While it’s important that participants trust their retirement plan recordkeepers, they should also trust that plan sponsors have their best interests in mind.

Tout Your Plan Design

Natixis’ 2019 Defined Contribution Survey found that across all generations, the top reason employees said they participate in a company-sponsored defined contribution (DC) plan is a company match, which was cited by 56% of the respondents overall. The main reason American workers opt out of participating in their company-sponsored DC plan is that their employer does not offer a match or the match isn’t big enough (34%). A bigger company match would incentivize the majority of American workers (57%) to save more into their plan.

“We survey plan participants every year, and, consistently, the most valued plan feature is the company match,” says Edward Farrington, head of retirement at Natixis. “We understand not all plan sponsors are in a position to contribute to the plan, but, if they are, providing a match creates participation and trust in the plan and plan sponsor more than anything.”

If plan sponsors currently provide a match, Farrington suggests they consider increasing it. “That creates a tremendous amount of goodwill with participants,” he says. “It also creates better results for participants. We all know if they can get up to a 10% or higher savings rate, including the company match, and save that for long enough, they will be able to have sufficient retirement income.”

Farrington says plan sponsors should communicate that they are offering a match and explain “the power of it.”

One in five (21%) workers surveyed by Natixis said if they had a way to automatically increase their contribution level each year (i.e., automatic escalation) it would motivate them to save more. Three-fourths (76%) of American workers said they would be more inclined to save if they could invest in the plan on day one of employment.

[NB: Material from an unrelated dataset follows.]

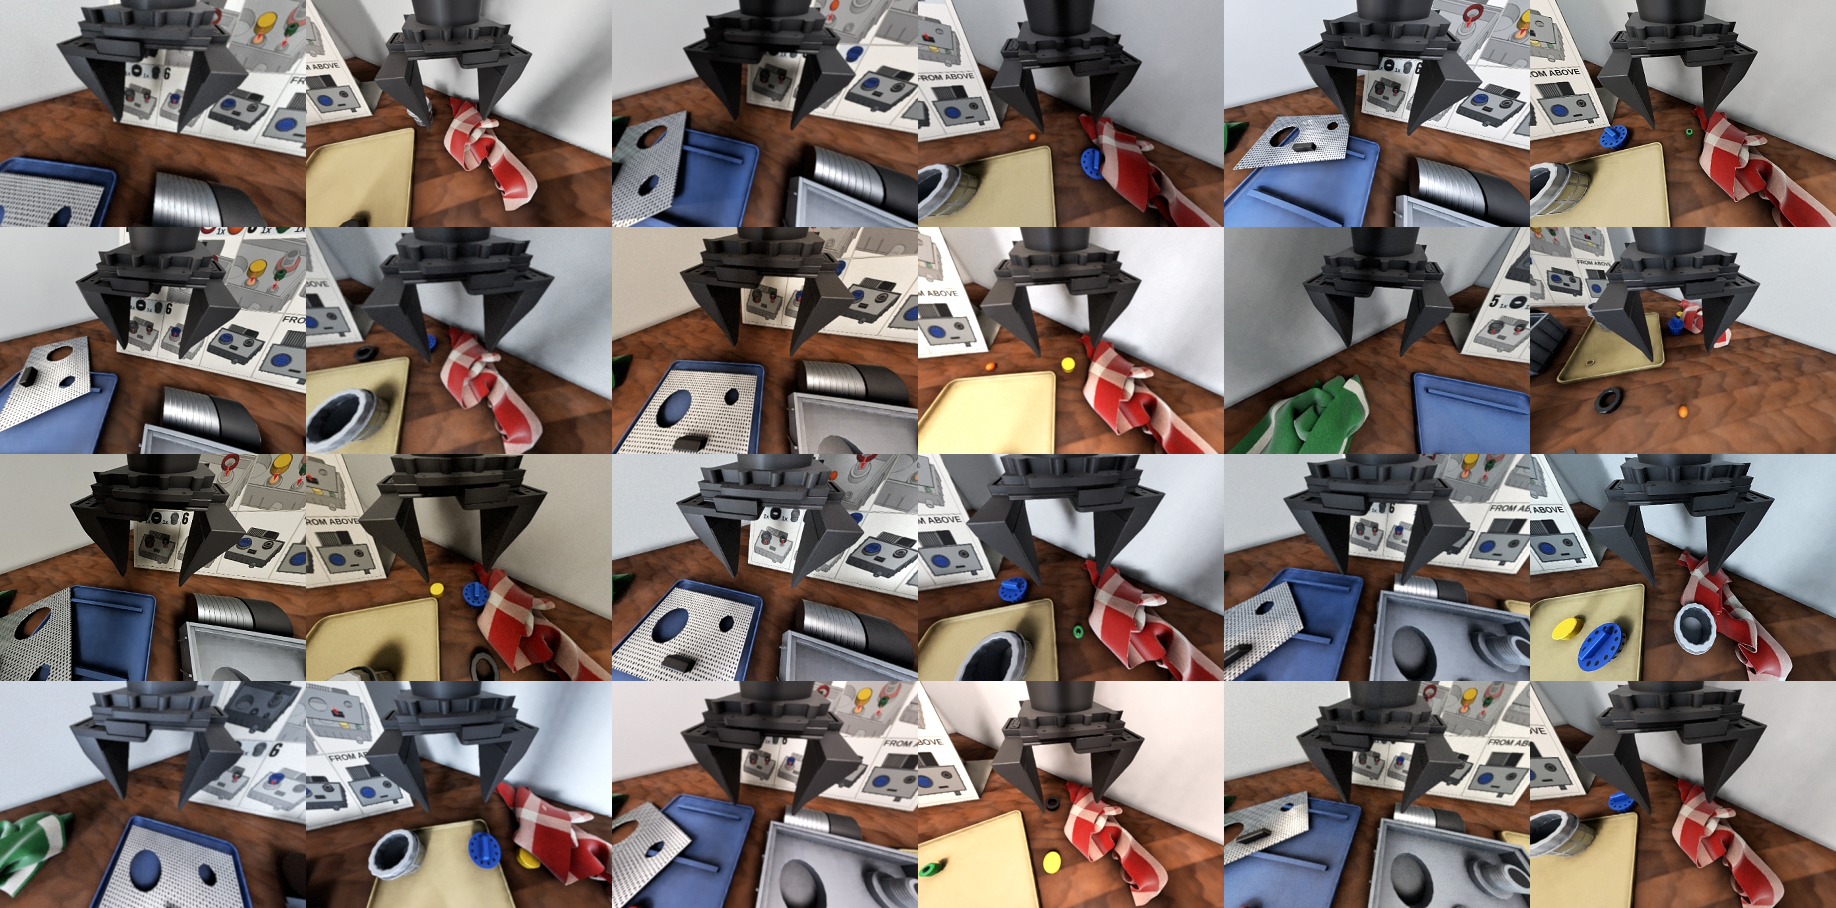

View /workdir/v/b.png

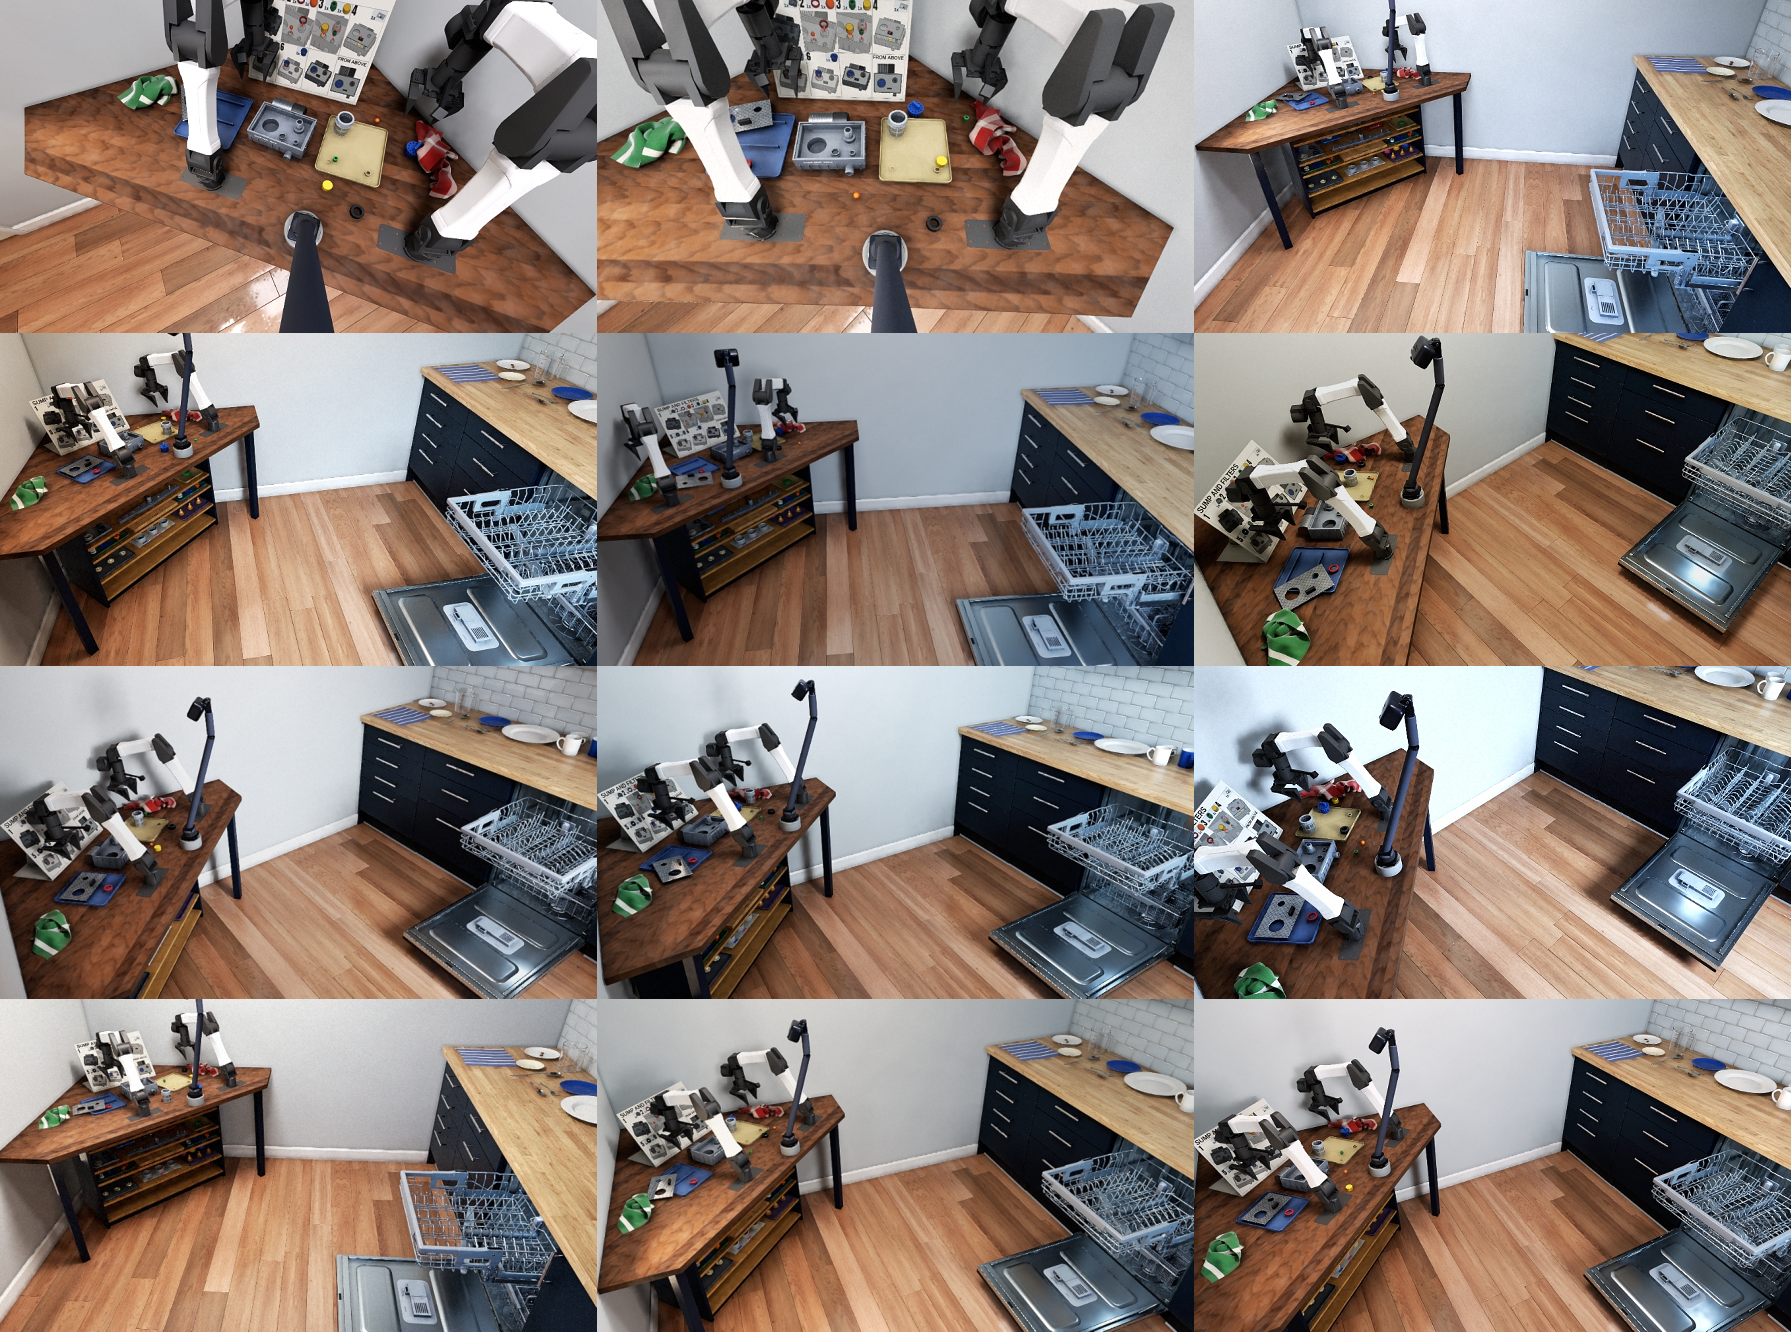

Although it takes time to play out, automatic enrollment and auto-escalation help create better participant behaviors and outcomes, and participants are grateful for them over time, Farrington says. “Starting savings early, maximizing the company match, getting the best fund performance, all of this helps participants. To the extent plan sponsors help them with these things, they appreciate it,” he says.

Farrington says plan sponsors can look into plan design more deeply to find hidden gems. Natixis research found that seven in 10 Millennials said they would invest in their company DC plan for the first time or increase their savings if they had access to responsible investments. Farrington says this is something to think about as Millennials are the largest percentage of the overall workforce. “There is evidence it could actually increase better behaviors without plan sponsors having to spend more money on the plan,” he says. “There are many strategies to integrate ESG [environmental, social and governance] investments into plans and they all can be done while meeting fiduciary duties.”

Getting Personal

Fifteen percent of employees surveyed by Natixis said getting access to professional investment advice in their plan would incentivize them to save more. Nearly two-thirds (64%) of employees who participate in a company-sponsored DC plan said they want more education from their employer about their plan.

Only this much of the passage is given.